Kazrek held out his free hand to me, palm up. An offering. A choice. I hesitated for only a heartbeat before sliding my fingers into his.

"Ready?" he asked.

I nodded, letting him lead us through the shadows. The stones in my other hand seemed to pulse against my skin, a reminder of choices yet to be made, of dangers still lurking in the dark.

But for now, I held onto Kazrek's hand and let him guide me home.

Chapter 14

Thelampflickeredovermy father’s old workbench, casting uncertain light across the back room of the shop.

Maeve hadn’t been able to settle. After an hour of her tossing and turning, I’d finally given up and left her in Auntie Brindle’s care.
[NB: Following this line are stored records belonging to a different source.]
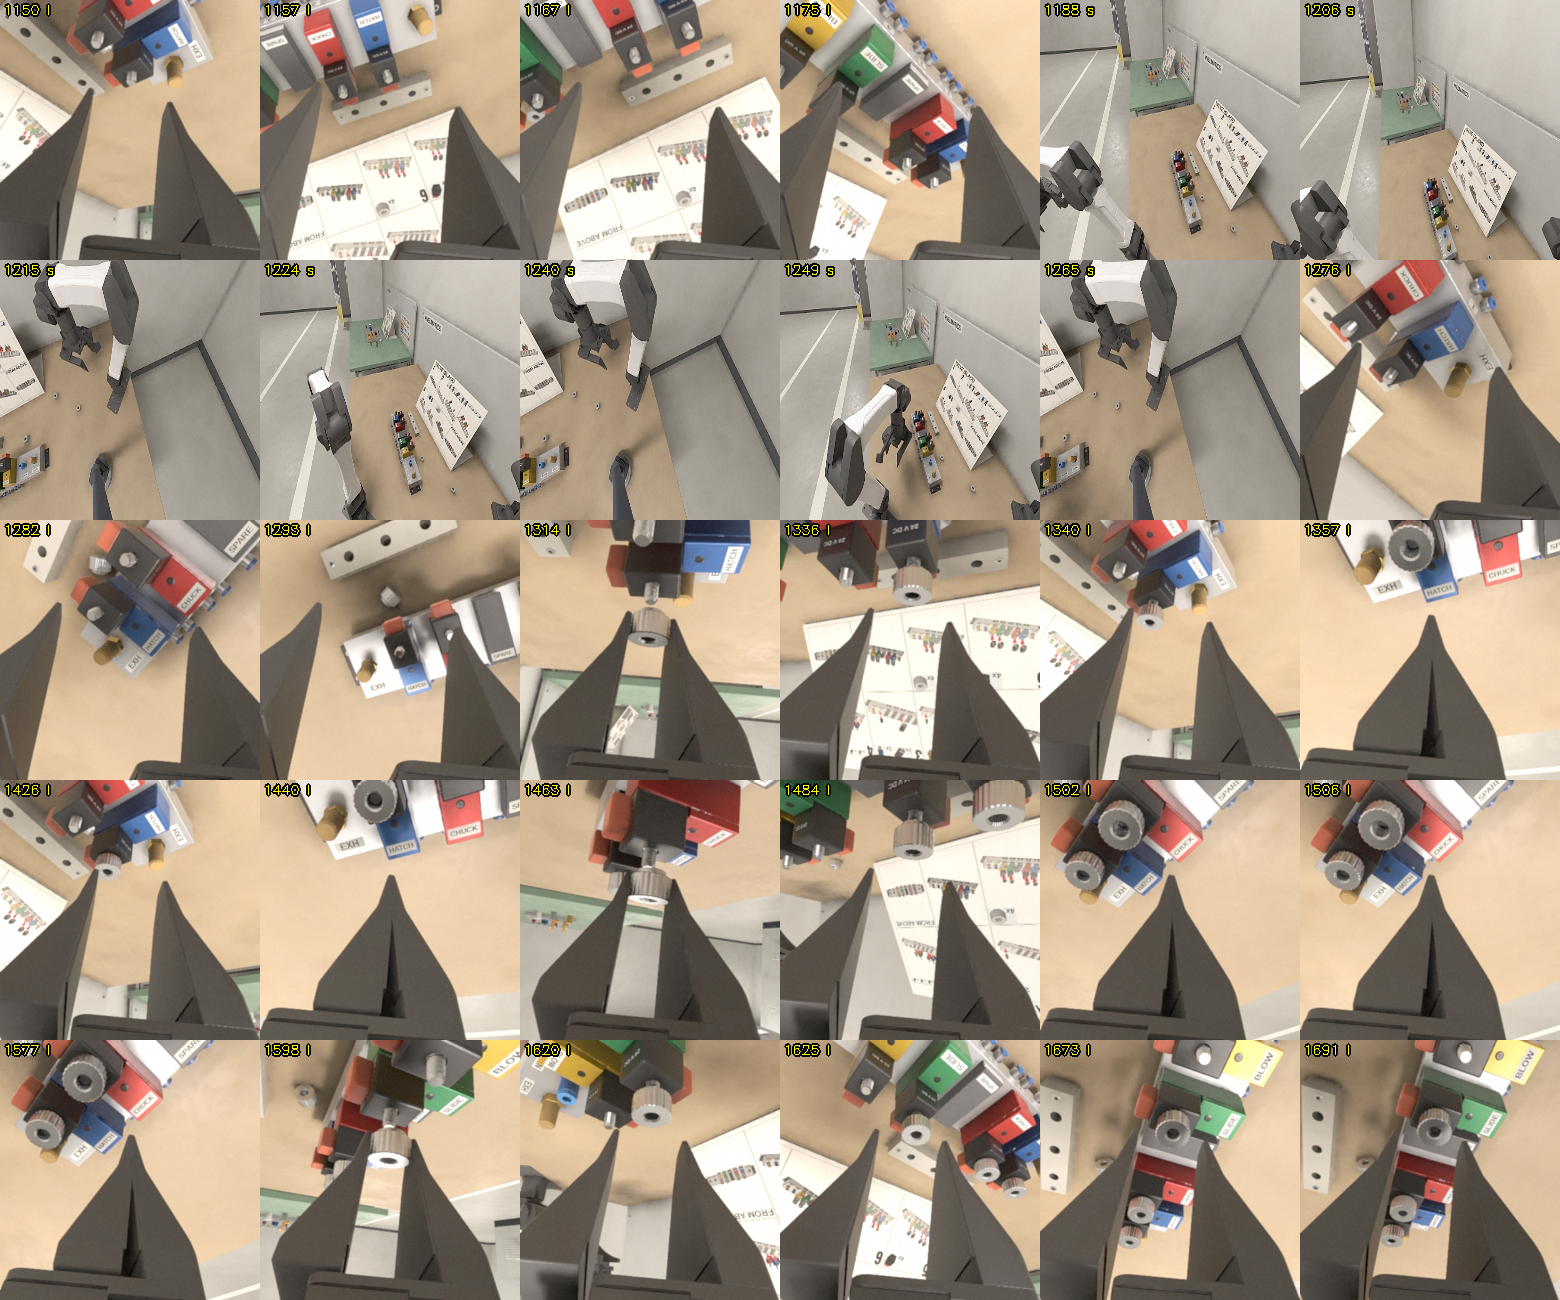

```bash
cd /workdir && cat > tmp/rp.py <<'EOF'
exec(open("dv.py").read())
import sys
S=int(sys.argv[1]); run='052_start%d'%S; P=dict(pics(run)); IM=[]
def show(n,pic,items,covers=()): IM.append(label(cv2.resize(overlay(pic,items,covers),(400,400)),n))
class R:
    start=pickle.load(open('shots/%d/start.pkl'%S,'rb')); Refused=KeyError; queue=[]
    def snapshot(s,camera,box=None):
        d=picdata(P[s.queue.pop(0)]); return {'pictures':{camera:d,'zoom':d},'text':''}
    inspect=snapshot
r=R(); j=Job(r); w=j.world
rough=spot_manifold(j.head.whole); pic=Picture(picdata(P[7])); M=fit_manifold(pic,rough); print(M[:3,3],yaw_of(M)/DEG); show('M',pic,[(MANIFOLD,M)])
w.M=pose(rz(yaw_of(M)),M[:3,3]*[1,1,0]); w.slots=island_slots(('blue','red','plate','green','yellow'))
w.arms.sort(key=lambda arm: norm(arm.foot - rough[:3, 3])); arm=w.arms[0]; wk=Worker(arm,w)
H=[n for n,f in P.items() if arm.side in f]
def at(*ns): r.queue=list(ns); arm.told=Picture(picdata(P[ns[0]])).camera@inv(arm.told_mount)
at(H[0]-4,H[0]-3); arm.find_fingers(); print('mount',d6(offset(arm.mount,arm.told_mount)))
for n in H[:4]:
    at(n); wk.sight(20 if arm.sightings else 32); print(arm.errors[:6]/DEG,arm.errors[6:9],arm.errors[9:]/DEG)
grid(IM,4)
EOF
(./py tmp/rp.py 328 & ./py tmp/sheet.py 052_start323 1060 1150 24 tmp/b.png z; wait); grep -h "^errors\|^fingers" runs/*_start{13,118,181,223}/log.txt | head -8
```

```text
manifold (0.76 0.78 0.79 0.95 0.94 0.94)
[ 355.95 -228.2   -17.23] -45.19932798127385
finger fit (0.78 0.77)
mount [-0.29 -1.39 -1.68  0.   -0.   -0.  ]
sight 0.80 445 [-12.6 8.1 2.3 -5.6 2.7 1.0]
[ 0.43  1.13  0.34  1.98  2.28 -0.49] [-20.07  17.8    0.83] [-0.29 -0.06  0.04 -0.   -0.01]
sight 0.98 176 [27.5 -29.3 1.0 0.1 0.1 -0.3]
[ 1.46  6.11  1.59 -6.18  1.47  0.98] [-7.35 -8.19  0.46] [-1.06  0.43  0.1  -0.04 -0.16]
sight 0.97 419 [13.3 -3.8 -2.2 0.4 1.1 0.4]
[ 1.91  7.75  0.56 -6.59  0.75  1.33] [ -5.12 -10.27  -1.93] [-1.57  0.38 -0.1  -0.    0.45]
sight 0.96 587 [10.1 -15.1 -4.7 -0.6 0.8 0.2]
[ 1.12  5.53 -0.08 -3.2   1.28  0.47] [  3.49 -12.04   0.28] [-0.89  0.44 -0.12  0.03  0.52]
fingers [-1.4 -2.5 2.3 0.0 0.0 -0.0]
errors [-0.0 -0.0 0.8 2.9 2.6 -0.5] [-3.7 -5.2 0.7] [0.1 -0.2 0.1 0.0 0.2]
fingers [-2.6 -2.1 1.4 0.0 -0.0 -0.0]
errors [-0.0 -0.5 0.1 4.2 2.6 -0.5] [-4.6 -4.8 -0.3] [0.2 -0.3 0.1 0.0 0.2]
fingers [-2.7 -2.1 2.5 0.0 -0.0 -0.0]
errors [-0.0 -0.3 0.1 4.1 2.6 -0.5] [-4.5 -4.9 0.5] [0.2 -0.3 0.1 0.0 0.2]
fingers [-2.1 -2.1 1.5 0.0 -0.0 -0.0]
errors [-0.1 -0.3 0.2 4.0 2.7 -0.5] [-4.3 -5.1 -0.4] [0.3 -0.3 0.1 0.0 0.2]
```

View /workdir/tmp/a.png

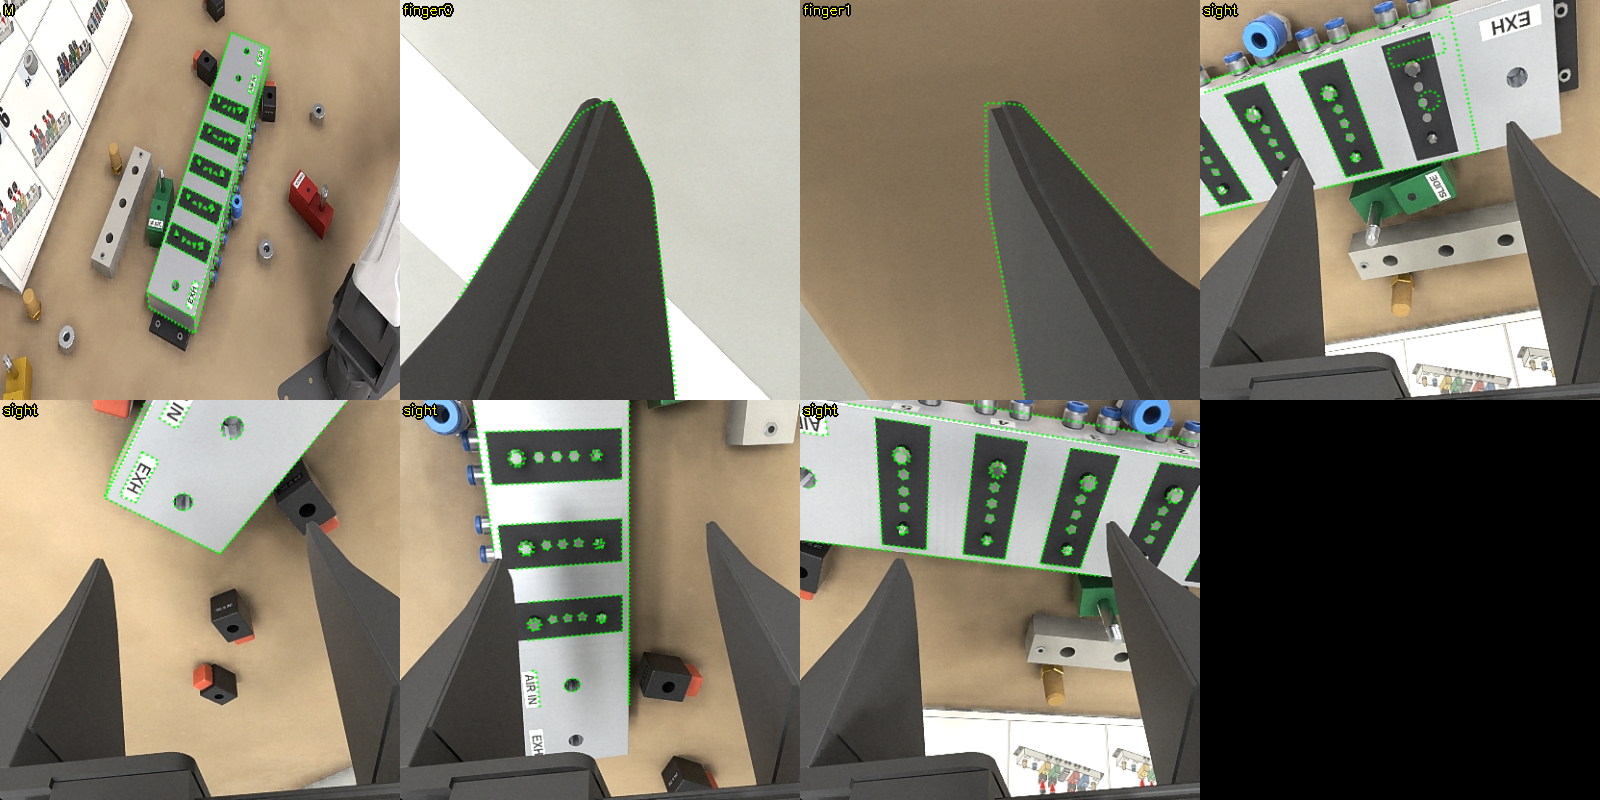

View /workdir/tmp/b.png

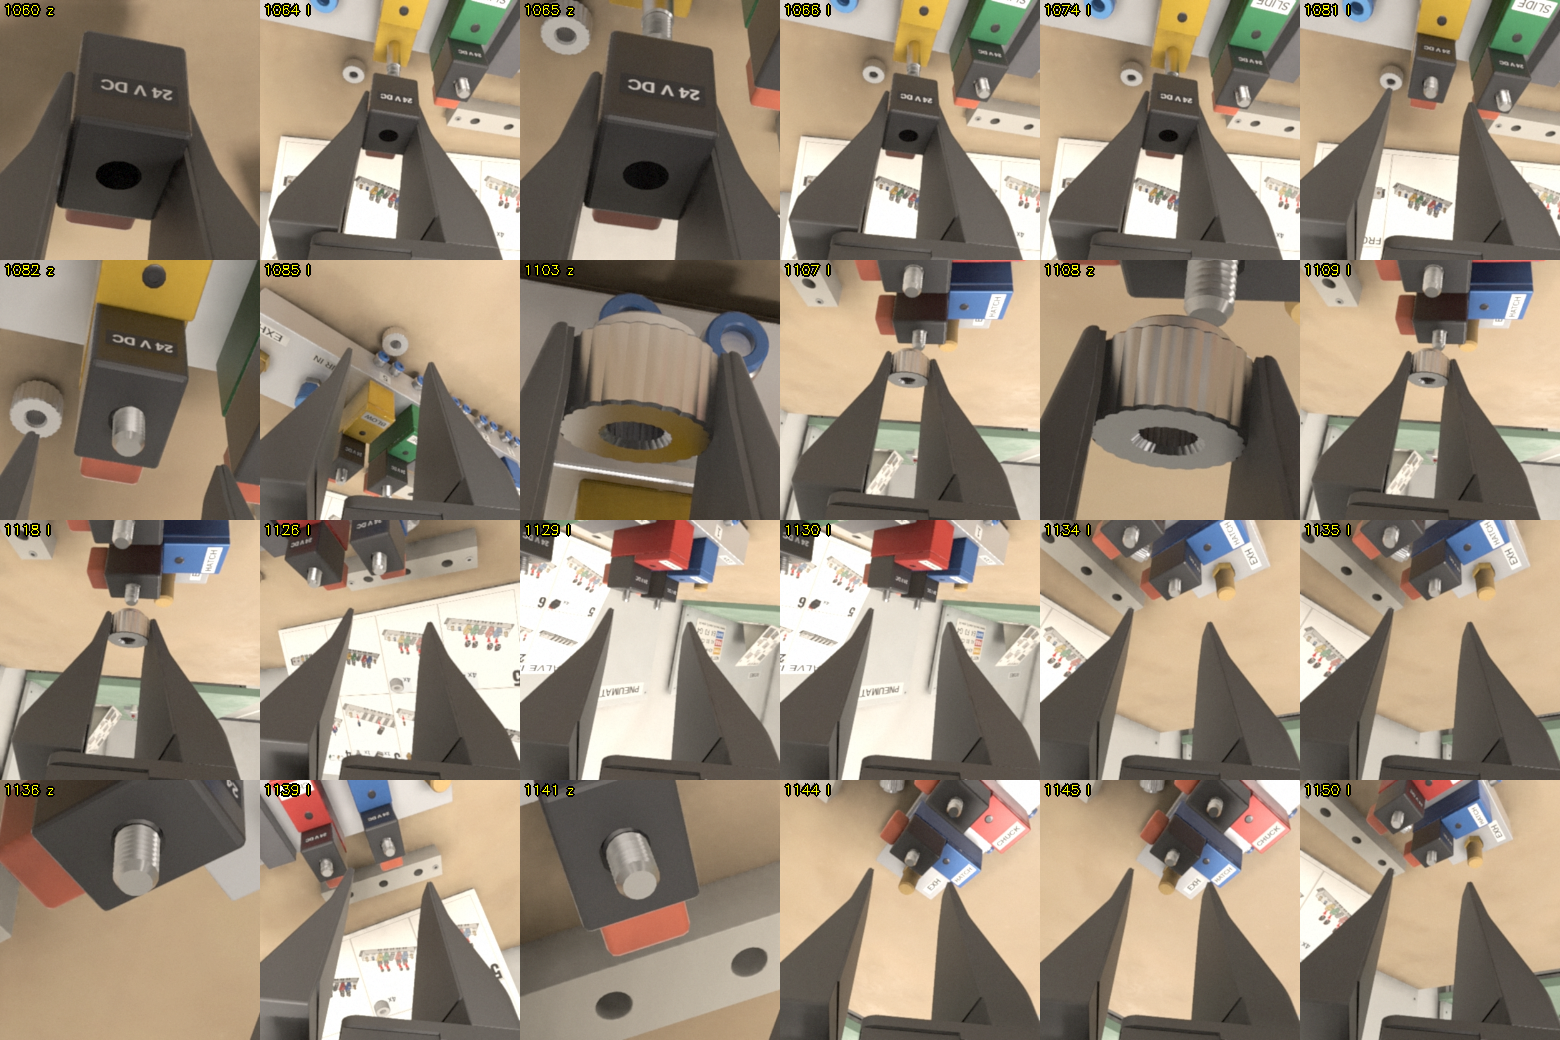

The brownie had shooed me off with a knowing look, promising stories of ancient magic and gentle dreams.

Still, I couldn’t shake the words Maeve had whispered when I kissed her goodnight: “The shadows wanted to tell me something.”

Now, I stood over the open trunk at the back of the shop, my father’s journals and notes spread across the worn wood.

He’d been meticulous in his work—recording every magical property tied to ink, paper, and pigment. Binding techniques. Arcane sigils. Formulas that worked. Ones that didn’t. I’d turned to his research because it made sense. This had always been his way of making the unknowable a little more solid. A little more safe.

But none of it was helping.

The cracked pendant sat beside the papers, its etched symbol shifting subtly in the lamplight, never quite staying still. The white stone the woman in blue had given me lay just inches away, humming with a quieter kind of pressure.

The air between them felt thick. Charged.

Like the moment just before a storm breaks.

The sound of heavy crates being settled in the storeroom had been my constant companion—Kazrek, still methodically unloading our market supplies despite the late hour. He'd insisted on staying, moving with quiet purpose as he organized our scattered life back into order. Now, his footsteps approached the back room, and I heard him pause in the doorway.

I didn't look up, but I felt the weight of his gaze—the way he observed without rushing, taking in the scattered papers, the hunched curve of my shoulders, the restless movements of my ink-stained fingers.

"You should be in bed," he said finally, his deep voice gentle in the lamp-lit quiet.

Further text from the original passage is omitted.